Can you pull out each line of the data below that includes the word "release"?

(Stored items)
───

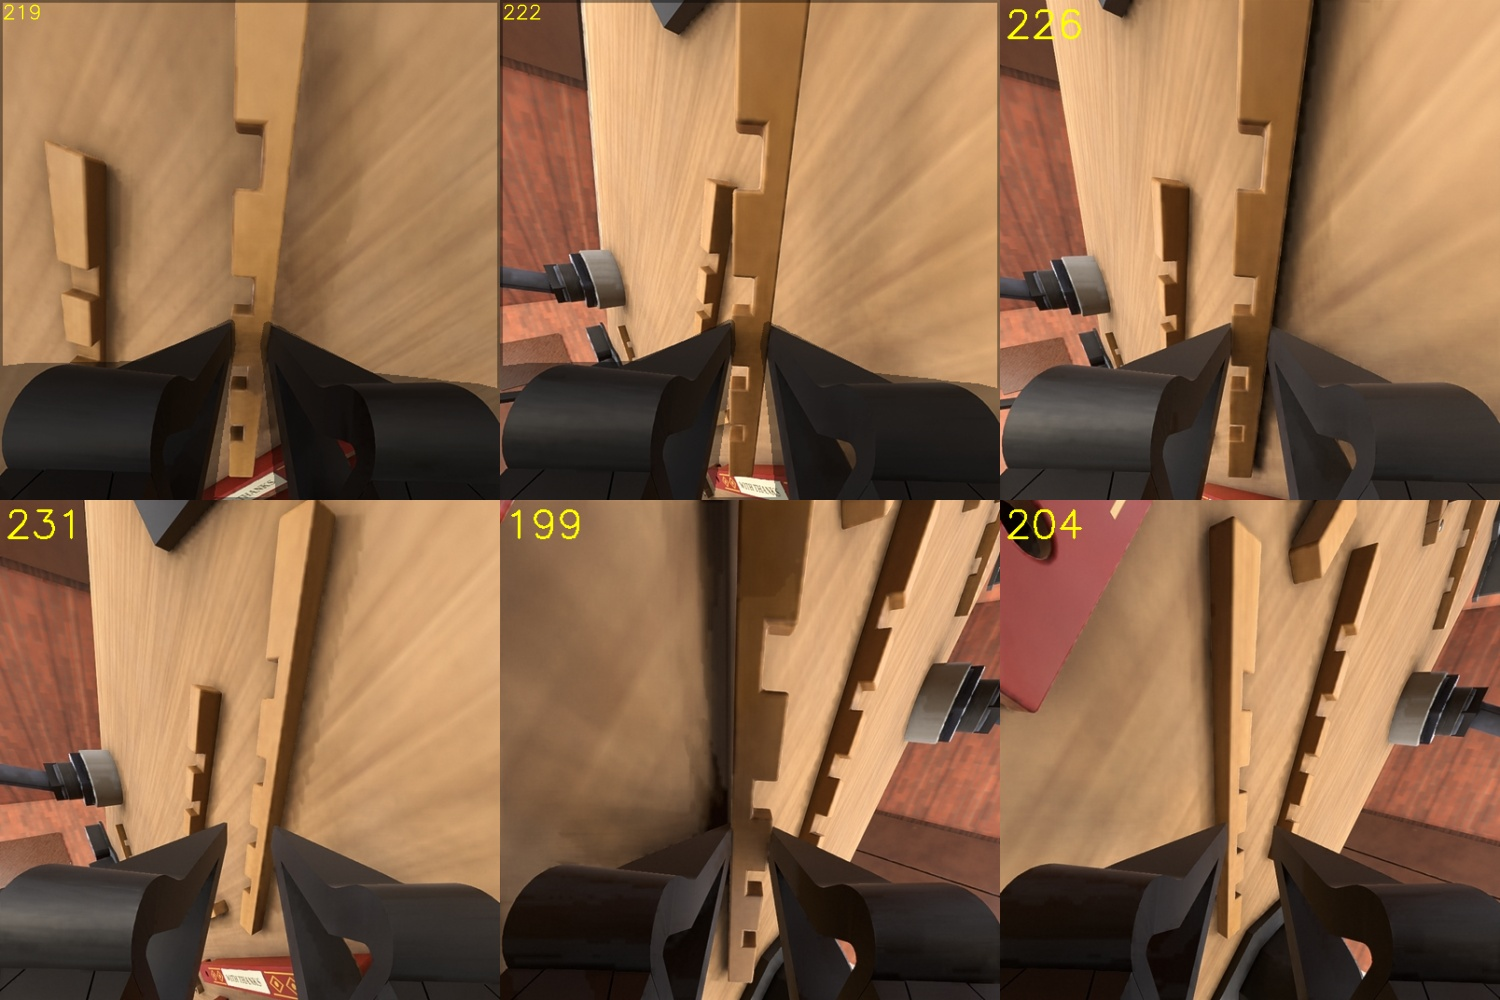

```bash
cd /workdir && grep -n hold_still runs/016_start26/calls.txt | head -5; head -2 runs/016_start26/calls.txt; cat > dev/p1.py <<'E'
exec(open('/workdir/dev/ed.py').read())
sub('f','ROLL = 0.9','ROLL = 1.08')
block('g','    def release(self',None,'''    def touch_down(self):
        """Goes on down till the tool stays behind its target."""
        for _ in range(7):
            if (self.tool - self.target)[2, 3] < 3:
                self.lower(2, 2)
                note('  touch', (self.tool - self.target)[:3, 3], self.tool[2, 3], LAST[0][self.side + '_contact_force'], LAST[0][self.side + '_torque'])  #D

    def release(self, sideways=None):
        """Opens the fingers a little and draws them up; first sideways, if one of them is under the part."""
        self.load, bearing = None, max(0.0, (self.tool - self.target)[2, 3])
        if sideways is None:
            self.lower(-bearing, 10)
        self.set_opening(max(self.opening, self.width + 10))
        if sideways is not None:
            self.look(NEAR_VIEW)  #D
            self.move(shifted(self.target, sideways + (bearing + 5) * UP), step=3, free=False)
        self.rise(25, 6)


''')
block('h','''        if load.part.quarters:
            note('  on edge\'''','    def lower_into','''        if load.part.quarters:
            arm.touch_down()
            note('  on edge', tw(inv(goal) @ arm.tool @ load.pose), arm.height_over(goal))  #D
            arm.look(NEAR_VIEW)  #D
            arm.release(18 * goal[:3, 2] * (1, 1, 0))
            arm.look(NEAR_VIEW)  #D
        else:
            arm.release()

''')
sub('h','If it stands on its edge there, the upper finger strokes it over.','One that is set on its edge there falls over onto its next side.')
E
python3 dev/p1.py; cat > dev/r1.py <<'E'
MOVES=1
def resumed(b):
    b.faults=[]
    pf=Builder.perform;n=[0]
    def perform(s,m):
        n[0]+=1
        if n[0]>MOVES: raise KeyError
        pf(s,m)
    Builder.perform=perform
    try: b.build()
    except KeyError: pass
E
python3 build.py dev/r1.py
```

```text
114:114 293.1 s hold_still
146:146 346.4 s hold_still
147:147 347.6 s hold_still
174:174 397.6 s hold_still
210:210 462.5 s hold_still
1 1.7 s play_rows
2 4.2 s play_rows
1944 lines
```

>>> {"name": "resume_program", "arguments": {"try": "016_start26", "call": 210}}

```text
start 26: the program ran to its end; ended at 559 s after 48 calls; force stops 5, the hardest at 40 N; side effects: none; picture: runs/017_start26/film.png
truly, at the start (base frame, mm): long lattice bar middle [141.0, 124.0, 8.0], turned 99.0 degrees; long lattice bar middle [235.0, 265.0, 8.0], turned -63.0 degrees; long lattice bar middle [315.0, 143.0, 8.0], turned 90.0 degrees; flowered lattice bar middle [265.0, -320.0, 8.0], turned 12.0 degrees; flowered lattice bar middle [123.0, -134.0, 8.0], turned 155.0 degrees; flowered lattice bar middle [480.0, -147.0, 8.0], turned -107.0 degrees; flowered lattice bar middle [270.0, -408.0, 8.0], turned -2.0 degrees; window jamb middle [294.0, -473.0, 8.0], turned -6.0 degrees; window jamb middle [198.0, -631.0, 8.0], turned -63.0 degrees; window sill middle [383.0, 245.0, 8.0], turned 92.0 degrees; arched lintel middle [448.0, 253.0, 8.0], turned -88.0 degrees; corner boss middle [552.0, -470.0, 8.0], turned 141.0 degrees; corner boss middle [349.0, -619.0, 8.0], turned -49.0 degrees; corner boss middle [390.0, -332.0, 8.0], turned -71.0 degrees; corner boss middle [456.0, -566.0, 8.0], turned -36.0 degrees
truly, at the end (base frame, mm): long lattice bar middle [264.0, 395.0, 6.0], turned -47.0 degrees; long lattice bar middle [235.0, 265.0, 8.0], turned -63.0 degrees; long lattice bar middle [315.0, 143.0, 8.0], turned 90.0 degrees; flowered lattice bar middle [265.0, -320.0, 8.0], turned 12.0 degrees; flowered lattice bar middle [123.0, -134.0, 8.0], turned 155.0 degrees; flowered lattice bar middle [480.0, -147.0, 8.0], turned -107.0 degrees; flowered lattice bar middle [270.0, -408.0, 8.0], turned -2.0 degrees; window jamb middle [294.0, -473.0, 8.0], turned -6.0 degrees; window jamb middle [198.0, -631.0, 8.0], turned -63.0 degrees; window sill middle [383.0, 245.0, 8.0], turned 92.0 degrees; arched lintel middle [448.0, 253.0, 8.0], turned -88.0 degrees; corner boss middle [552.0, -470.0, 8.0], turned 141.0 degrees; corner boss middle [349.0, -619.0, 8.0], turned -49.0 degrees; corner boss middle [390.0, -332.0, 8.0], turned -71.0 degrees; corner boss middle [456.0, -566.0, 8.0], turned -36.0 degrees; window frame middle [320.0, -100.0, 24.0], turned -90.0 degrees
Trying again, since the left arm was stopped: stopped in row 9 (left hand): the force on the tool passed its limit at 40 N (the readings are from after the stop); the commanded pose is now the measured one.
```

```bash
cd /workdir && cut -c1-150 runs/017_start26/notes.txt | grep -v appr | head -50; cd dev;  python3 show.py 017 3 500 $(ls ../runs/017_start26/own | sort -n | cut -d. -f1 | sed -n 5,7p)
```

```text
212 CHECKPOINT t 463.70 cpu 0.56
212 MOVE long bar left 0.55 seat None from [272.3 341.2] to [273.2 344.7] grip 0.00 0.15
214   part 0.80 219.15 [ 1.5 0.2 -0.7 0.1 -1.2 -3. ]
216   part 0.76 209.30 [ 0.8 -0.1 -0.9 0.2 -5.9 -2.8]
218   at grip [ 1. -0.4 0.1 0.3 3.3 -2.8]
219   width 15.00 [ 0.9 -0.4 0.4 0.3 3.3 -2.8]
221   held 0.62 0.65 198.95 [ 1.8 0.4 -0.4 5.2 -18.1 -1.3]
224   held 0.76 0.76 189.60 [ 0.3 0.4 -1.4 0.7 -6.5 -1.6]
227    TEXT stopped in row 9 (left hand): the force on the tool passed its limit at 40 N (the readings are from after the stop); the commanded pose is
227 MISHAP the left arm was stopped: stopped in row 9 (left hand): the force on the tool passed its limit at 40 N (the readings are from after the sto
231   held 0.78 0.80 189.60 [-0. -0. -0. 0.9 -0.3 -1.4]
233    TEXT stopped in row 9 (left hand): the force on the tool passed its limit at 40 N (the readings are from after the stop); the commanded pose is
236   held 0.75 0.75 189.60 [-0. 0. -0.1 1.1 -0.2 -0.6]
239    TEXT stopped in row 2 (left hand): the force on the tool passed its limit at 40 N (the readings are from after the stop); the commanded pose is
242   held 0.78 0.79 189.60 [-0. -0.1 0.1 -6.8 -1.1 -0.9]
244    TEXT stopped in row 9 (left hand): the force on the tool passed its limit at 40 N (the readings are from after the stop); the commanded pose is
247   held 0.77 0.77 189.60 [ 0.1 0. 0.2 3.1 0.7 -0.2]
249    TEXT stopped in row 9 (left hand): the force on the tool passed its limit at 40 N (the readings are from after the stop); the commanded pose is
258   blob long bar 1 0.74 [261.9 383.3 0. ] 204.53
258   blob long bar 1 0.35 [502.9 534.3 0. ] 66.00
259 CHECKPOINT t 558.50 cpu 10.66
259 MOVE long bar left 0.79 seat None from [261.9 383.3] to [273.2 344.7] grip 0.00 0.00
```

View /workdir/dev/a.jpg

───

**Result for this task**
block('g','    def release(self',None,'''    def touch_down(self):
    def release(self, sideways=None):
            arm.release(18 * goal[:3, 2] * (1, 1, 0))
            arm.release()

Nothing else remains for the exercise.